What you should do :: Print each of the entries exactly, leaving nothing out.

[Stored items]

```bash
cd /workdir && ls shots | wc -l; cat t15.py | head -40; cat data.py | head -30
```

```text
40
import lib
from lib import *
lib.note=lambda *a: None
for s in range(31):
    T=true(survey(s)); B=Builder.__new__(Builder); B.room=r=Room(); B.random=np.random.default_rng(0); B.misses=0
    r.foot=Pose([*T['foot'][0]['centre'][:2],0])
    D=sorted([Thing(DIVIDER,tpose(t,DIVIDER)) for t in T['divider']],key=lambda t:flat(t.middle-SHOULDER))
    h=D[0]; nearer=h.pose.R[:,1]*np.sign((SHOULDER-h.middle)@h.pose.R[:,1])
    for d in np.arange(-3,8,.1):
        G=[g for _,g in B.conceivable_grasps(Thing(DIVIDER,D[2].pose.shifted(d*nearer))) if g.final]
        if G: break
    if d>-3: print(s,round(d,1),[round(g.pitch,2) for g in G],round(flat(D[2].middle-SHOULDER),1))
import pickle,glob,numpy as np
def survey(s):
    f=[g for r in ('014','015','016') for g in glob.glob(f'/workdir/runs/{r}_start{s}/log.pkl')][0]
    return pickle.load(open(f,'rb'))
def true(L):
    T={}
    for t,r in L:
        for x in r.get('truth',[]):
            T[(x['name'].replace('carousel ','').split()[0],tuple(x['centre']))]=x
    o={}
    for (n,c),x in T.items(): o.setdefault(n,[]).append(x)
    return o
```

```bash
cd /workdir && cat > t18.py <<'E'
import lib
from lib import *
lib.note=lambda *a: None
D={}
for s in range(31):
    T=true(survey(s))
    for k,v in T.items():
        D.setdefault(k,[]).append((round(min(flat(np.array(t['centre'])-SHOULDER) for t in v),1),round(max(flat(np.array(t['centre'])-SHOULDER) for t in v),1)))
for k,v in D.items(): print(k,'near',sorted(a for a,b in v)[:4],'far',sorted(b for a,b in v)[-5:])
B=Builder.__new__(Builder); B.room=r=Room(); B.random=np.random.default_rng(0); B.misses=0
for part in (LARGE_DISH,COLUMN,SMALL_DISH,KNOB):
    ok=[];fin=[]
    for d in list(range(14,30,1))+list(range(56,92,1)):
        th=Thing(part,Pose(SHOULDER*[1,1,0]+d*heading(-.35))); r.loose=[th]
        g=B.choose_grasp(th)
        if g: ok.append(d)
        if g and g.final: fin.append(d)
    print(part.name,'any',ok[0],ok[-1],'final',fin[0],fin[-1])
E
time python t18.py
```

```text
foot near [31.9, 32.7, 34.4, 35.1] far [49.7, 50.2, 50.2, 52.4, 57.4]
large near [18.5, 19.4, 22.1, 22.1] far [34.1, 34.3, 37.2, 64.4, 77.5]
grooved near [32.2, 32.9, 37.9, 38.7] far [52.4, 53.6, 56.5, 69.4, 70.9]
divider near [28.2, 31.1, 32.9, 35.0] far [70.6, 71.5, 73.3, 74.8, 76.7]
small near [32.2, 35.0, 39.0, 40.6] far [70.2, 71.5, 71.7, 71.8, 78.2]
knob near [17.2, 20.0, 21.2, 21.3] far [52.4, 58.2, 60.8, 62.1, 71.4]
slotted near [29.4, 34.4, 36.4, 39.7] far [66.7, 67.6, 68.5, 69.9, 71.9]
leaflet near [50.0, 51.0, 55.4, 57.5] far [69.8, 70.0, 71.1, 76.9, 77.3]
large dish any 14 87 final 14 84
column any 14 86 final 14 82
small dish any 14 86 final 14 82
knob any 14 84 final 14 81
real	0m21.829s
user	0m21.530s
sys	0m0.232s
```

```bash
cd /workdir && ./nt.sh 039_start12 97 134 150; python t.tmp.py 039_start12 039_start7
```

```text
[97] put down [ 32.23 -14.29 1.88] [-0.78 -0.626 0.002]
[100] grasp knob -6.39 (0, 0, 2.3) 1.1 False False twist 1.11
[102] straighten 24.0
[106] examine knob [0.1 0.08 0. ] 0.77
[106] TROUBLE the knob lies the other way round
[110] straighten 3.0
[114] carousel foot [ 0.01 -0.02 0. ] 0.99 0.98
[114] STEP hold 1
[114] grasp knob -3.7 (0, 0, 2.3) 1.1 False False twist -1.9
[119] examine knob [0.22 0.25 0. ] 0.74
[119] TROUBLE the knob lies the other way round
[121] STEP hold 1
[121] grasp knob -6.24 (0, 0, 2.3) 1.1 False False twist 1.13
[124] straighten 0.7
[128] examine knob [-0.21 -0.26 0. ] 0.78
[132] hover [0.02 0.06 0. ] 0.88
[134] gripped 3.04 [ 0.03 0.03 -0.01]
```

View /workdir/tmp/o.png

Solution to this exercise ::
```bash
cd /workdir && ls shots | wc -l; cat t15.py | head -40; cat data.py | head -30
```

```text
40
import lib
from lib import *
lib.note=lambda *a: None
for s in range(31):
    T=true(survey(s)); B=Builder.__new__(Builder); B.room=r=Room(); B.random=np.random.default_rng(0); B.misses=0
    r.foot=Pose([*T['foot'][0]['centre'][:2],0])
    D=sorted([Thing(DIVIDER,tpose(t,DIVIDER)) for t in T['divider']],key=lambda t:flat(t.middle-SHOULDER))
    h=D[0]; nearer=h.pose.R[:,1]*np.sign((SHOULDER-h.middle)@h.pose.R[:,1])
    for d in np.arange(-3,8,.1):
        G=[g for _,g in B.conceivable_grasps(Thing(DIVIDER,D[2].pose.shifted(d*nearer))) if g.final]
        if G: break
    if d>-3: print(s,round(d,1),[round(g.pitch,2) for g in G],round(flat(D[2].middle-SHOULDER),1))
import pickle,glob,numpy as np
def survey(s):
    f=[g for r in ('014','015','016') for g in glob.glob(f'/workdir/runs/{r}_start{s}/log.pkl')][0]
    return pickle.load(open(f,'rb'))
def true(L):
    T={}
    for t,r in L:
        for x in r.get('truth',[]):
            T[(x['name'].replace('carousel ','').split()[0],tuple(x['centre']))]=x
    o={}
    for (n,c),x in T.items(): o.setdefault(n,[]).append(x)
    return o
```

```bash
cd /workdir && cat > t18.py <<'E'
import lib
from lib import *
lib.note=lambda *a: None
D={}
for s in range(31):
    T=true(survey(s))
    for k,v in T.items():
        D.setdefault(k,[]).append((round(min(flat(np.array(t['centre'])-SHOULDER) for t in v),1),round(max(flat(np.array(t['centre'])-SHOULDER) for t in v),1)))
for k,v in D.items(): print(k,'near',sorted(a for a,b in v)[:4],'far',sorted(b for a,b in v)[-5:])
B=Builder.__new__(Builder); B.room=r=Room(); B.random=np.random.default_rng(0); B.misses=0
for part in (LARGE_DISH,COLUMN,SMALL_DISH,KNOB):
    ok=[];fin=[]
    for d in list(range(14,30,1))+list(range(56,92,1)):
        th=Thing(part,Pose(SHOULDER*[1,1,0]+d*heading(-.35))); r.loose=[th]
        g=B.choose_grasp(th)
        if g: ok.append(d)
        if g and g.final: fin.append(d)
    print(part.name,'any',ok[0],ok[-1],'final',fin[0],fin[-1])
E
time python t18.py
```

```text
foot near [31.9, 32.7, 34.4, 35.1] far [49.7, 50.2, 50.2, 52.4, 57.4]
large near [18.5, 19.4, 22.1, 22.1] far [34.1, 34.3, 37.2, 64.4, 77.5]
grooved near [32.2, 32.9, 37.9, 38.7] far [52.4, 53.6, 56.5, 69.4, 70.9]
divider near [28.2, 31.1, 32.9, 35.0] far [70.6, 71.5, 73.3, 74.8, 76.7]
small near [32.2, 35.0, 39.0, 40.6] far [70.2, 71.5, 71.7, 71.8, 78.2]
knob near [17.2, 20.0, 21.2, 21.3] far [52.4, 58.2, 60.8, 62.1, 71.4]
slotted near [29.4, 34.4, 36.4, 39.7] far [66.7, 67.6, 68.5, 69.9, 71.9]
leaflet near [50.0, 51.0, 55.4, 57.5] far [69.8, 70.0, 71.1, 76.9, 77.3]
large dish any 14 87 final 14 84
column any 14 86 final 14 82
small dish any 14 86 final 14 82
knob any 14 84 final 14 81
real	0m21.829s
user	0m21.530s
sys	0m0.232s
```

```bash
cd /workdir && ./nt.sh 039_start12 97 134 150; python t.tmp.py 039_start12 039_start7
```

```text
[97] put down [ 32.23 -14.29 1.88] [-0.78 -0.626 0.002]
[100] grasp knob -6.39 (0, 0, 2.3) 1.1 False False twist 1.11
[102] straighten 24.0
[106] examine knob [0.1 0.08 0. ] 0.77
[106] TROUBLE the knob lies the other way round
[110] straighten 3.0
[114] carousel foot [ 0.01 -0.02 0. ] 0.99 0.98
[114] STEP hold 1
[114] grasp knob -3.7 (0, 0, 2.3) 1.1 False False twist -1.9
[119] examine knob [0.22 0.25 0. ] 0.74
[119] TROUBLE the knob lies the other way round
[121] STEP hold 1
[121] grasp knob -6.24 (0, 0, 2.3) 1.1 False False twist 1.13
[124] straighten 0.7
[128] examine knob [-0.21 -0.26 0. ] 0.78
[132] hover [0.02 0.06 0. ] 0.88
[134] gripped 3.04 [ 0.03 0.03 -0.01]
```

View /workdir/tmp/o.png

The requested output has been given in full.